Plant biologists discover simple principle of plant responses to hormone

Published on
May 18, 2020

In a new study researchers from Wageningen University & Research in the Netherlands and colleagues in Japan and Spain have found a simple mechanism for control of plant growth. Implementation of these findings can help growers to design new crops with for example resistance against disease, drought or flood. They publish their discovery in Nature Plants of 15 May.

The research team shows that the enormously complex response to the plant hormone auxin can be reduced to a very simple switch-like model. Basically, auxin toggles one gene switch from ‘off’ to ‘on’, and at the same time, a second factor competes with this switch and thereby determines how sensitive each cell is to the hormone.
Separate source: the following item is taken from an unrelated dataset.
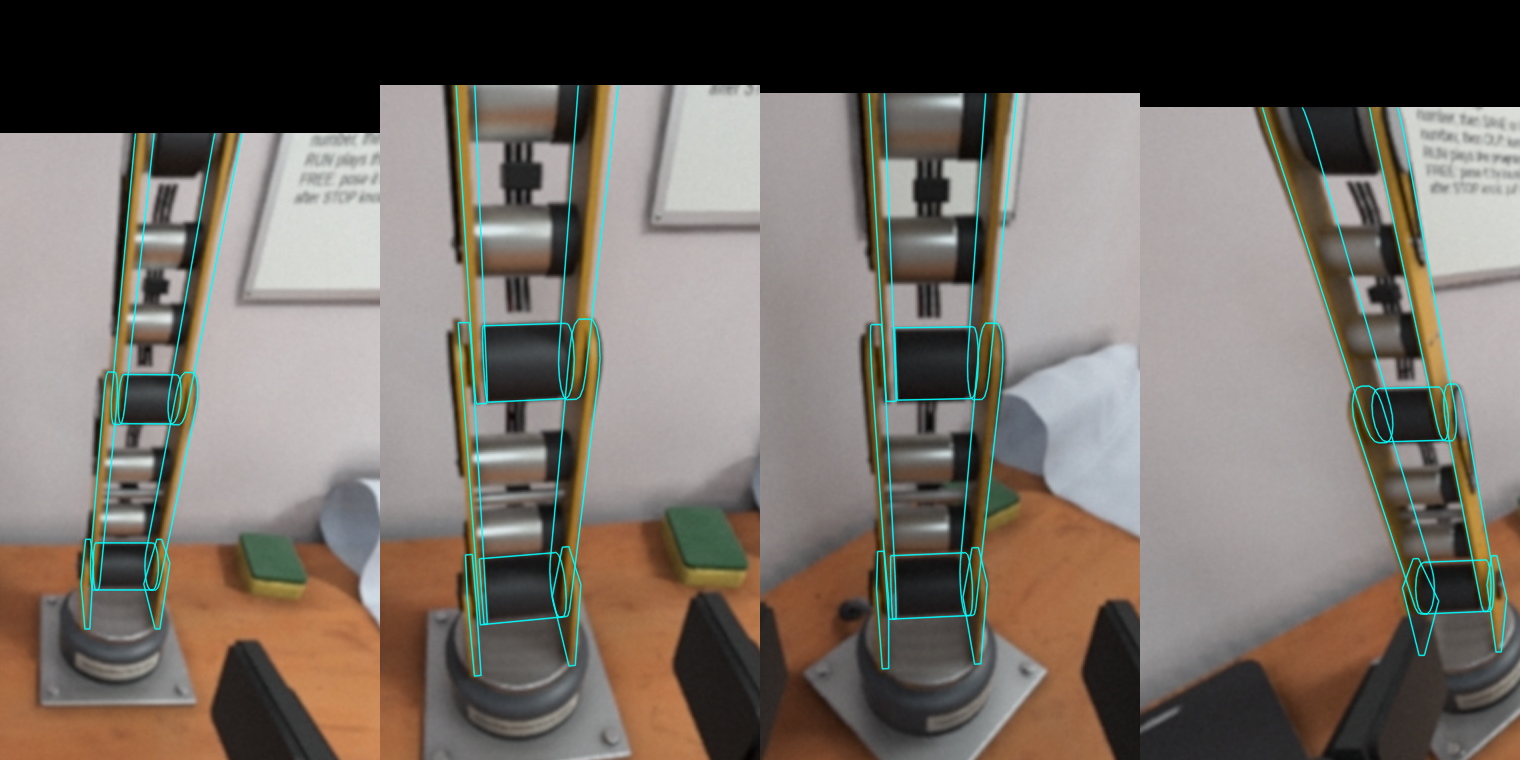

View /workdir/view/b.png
Therefore, the numerous ways that plant cells react to auxin, whether it is a root branch or a the formation of a flower, depend on the combination of an on/off switch with a volume control knob. 

The small auxin molecule is known to control many aspects of plant growth and development, and does so by changing the activity of many genes. DNA-binding ARF proteins bind to genes and switch these on or off, and auxin determines whether ARF proteins are active or not. Most plants have many different copies of the ARF proteins, derived from duplicating genes during evolution, followed by changes in their properties. What follows is a very complex web of ARF proteins that can trigger unique responses to the same hormone.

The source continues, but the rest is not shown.